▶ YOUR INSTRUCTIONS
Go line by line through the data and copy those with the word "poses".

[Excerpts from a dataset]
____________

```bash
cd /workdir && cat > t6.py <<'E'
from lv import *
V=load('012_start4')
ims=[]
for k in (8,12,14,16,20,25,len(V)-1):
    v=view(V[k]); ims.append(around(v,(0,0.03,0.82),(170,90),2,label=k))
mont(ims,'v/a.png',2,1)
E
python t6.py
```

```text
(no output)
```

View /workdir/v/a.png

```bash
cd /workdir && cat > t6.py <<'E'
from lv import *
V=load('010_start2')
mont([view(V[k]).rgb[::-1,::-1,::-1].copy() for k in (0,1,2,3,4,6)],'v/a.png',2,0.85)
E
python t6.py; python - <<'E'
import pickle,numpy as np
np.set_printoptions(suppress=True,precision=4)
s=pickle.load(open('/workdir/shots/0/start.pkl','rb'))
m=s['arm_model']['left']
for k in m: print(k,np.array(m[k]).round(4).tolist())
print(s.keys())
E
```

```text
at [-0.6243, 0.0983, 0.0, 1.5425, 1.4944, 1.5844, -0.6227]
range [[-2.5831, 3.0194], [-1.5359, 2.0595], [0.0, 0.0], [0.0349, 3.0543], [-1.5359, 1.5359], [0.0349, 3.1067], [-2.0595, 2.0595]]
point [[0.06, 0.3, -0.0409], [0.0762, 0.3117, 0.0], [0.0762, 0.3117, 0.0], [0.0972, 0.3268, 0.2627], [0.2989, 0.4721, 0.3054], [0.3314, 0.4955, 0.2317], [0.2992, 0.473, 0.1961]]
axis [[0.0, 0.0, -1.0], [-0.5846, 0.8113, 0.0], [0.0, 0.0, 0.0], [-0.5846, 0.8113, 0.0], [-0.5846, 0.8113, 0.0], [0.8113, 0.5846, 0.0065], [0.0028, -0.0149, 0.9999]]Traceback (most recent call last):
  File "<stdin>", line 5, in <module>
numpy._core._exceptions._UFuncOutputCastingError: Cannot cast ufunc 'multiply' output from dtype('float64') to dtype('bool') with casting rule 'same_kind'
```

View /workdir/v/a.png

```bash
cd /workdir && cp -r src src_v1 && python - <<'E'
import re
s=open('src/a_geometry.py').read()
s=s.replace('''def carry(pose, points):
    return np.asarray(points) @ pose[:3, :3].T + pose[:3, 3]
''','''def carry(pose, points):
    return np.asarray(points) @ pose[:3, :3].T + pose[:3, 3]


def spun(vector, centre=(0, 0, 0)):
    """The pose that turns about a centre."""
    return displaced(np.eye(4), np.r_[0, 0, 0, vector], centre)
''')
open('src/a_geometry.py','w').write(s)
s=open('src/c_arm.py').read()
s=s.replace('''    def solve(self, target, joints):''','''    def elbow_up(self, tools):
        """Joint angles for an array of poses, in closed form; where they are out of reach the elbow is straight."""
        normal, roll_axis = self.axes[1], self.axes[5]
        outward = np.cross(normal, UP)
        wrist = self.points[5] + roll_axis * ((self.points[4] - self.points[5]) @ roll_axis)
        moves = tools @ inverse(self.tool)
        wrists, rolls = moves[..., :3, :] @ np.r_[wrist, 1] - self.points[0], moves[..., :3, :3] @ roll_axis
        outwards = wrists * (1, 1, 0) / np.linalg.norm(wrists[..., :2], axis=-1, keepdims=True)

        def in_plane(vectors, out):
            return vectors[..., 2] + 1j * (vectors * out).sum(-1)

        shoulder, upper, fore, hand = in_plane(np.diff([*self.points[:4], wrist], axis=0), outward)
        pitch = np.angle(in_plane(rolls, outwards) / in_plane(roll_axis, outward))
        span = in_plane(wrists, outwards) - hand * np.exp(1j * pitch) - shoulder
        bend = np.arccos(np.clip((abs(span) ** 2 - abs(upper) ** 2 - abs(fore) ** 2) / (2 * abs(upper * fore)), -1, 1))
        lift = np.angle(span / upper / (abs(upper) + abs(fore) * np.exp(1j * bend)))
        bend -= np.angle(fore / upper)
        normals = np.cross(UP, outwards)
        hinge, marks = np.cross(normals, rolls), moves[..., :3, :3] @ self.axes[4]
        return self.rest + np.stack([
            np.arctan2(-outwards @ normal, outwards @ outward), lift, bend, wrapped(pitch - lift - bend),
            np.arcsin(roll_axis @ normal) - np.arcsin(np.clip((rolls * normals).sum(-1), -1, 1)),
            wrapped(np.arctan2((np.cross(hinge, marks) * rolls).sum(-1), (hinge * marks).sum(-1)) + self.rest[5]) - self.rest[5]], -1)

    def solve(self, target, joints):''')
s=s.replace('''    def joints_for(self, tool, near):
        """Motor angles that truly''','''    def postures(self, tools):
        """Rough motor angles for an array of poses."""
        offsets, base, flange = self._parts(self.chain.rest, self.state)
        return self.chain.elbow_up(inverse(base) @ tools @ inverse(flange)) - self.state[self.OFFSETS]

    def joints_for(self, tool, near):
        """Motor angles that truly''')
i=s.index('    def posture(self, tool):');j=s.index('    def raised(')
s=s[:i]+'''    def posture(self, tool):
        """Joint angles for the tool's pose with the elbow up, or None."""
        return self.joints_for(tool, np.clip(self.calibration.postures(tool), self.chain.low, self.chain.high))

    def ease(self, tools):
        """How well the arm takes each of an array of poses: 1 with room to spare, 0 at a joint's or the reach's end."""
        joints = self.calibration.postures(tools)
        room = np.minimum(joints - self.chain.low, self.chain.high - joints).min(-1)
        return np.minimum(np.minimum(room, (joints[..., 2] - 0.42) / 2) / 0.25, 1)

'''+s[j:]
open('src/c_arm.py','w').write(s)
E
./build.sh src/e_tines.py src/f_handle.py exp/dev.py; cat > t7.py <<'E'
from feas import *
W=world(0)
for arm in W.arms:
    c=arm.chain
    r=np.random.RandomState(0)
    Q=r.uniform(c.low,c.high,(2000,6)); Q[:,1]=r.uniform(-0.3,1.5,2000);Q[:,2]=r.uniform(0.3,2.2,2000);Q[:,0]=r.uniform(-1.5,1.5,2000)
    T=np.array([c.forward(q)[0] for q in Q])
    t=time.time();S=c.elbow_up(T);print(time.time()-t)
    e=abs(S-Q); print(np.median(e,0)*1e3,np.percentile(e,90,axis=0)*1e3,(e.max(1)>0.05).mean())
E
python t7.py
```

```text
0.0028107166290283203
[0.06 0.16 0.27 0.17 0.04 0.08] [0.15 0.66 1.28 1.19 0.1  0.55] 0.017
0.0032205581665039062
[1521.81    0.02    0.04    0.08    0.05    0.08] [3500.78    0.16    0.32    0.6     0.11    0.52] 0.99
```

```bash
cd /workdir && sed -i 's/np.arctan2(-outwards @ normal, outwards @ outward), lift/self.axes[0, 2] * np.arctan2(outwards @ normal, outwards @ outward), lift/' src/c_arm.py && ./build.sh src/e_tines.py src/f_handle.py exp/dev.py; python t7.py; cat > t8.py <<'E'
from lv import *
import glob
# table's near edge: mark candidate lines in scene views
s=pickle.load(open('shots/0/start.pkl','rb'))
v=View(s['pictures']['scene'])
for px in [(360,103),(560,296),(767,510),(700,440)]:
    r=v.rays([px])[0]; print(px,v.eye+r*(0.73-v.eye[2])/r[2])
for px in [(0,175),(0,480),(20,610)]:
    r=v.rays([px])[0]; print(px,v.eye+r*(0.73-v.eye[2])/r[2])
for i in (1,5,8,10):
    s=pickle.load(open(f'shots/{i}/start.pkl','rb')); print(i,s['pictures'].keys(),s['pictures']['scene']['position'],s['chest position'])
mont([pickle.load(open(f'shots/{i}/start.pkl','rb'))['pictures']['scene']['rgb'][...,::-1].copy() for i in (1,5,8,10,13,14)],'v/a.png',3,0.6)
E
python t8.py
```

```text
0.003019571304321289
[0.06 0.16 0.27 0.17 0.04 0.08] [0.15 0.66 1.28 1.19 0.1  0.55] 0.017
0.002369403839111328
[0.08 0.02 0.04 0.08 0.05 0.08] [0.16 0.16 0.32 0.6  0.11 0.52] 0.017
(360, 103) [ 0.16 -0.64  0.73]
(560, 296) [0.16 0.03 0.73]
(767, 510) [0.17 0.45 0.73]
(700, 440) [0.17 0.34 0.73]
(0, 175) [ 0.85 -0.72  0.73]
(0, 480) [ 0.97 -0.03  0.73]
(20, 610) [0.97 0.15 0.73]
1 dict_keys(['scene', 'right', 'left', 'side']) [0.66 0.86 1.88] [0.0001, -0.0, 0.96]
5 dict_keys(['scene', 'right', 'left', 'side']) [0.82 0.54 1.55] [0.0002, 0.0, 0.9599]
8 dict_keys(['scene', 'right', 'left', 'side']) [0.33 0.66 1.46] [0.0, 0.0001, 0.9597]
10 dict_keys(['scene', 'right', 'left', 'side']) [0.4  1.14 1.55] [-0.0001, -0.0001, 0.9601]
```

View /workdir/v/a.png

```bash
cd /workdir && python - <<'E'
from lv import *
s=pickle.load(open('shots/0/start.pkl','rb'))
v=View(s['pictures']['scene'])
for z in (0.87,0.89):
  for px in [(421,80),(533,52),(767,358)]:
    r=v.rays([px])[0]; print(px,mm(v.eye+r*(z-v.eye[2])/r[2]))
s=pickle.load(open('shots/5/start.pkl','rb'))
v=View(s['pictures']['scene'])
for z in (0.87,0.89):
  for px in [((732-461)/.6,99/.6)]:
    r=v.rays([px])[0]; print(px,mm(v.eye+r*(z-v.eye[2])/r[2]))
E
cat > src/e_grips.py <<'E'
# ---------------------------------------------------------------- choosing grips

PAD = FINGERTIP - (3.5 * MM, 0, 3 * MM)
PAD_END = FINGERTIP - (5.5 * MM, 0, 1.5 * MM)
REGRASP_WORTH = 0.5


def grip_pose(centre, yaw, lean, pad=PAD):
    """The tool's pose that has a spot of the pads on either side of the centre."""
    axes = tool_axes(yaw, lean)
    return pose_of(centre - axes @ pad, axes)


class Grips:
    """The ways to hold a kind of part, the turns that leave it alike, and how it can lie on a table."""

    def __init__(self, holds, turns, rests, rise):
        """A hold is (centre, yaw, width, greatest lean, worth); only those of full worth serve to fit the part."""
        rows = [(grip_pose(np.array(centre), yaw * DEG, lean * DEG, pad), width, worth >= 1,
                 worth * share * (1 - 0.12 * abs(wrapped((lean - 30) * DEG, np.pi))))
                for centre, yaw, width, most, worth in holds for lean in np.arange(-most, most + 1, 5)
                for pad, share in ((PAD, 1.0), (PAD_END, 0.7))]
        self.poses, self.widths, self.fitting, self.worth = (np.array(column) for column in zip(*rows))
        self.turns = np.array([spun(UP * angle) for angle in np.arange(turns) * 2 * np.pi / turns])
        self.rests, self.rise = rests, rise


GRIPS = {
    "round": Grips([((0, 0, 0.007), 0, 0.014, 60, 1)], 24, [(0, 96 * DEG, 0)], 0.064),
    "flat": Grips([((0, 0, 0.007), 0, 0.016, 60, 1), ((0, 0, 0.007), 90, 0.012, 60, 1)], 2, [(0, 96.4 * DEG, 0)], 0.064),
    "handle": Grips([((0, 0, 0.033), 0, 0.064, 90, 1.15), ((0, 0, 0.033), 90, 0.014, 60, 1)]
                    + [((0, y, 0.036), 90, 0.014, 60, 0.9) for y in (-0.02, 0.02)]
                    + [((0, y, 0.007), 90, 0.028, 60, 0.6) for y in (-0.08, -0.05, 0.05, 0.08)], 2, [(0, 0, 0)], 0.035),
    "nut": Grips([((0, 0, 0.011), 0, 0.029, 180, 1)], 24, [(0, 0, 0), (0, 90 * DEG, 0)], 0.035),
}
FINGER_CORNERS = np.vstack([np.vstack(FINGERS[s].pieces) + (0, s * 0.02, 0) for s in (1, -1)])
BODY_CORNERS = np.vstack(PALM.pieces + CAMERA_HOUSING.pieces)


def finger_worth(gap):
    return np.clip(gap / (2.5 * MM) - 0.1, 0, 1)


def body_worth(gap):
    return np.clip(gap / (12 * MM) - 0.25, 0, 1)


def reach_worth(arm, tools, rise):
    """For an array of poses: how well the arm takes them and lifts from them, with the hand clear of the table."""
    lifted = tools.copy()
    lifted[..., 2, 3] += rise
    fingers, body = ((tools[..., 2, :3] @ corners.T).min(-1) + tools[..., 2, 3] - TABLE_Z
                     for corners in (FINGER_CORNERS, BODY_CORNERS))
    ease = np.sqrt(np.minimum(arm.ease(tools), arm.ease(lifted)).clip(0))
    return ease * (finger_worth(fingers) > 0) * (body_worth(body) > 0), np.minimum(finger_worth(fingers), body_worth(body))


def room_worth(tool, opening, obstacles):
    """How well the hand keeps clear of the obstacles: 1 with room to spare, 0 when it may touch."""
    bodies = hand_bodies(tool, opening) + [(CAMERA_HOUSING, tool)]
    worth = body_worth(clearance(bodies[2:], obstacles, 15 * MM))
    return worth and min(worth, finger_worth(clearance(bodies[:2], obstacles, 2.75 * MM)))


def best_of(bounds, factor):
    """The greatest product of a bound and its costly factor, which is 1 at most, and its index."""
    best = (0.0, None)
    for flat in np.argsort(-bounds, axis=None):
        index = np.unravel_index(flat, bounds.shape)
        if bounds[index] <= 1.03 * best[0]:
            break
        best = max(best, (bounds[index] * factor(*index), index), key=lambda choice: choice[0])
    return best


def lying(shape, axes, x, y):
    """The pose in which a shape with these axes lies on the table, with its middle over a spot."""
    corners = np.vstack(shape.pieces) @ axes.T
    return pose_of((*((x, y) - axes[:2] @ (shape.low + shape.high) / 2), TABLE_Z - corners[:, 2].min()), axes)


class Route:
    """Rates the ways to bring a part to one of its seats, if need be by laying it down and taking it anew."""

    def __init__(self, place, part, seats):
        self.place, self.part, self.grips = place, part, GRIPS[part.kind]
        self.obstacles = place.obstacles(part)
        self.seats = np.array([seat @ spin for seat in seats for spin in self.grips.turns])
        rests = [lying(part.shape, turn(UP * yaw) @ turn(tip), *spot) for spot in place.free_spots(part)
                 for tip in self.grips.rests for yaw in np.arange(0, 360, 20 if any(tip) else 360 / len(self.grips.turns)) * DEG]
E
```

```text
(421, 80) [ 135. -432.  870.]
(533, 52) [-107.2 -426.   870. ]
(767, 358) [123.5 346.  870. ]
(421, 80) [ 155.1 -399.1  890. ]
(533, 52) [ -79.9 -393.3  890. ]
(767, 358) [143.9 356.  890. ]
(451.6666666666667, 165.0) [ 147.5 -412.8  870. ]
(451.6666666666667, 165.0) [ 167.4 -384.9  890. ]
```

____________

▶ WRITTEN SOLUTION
        """Joint angles for an array of poses, in closed form; where they are out of reach the elbow is straight."""
        """Rough motor angles for an array of poses."""
        """How well the arm takes each of an array of poses: 1 with room to spare, 0 at a joint's or the reach's end."""
        self.poses, self.widths, self.fitting, self.worth = (np.array(column) for column in zip(*rows))
    """For an array of poses: how well the arm takes them and lifts from them, with the hand clear of the table."""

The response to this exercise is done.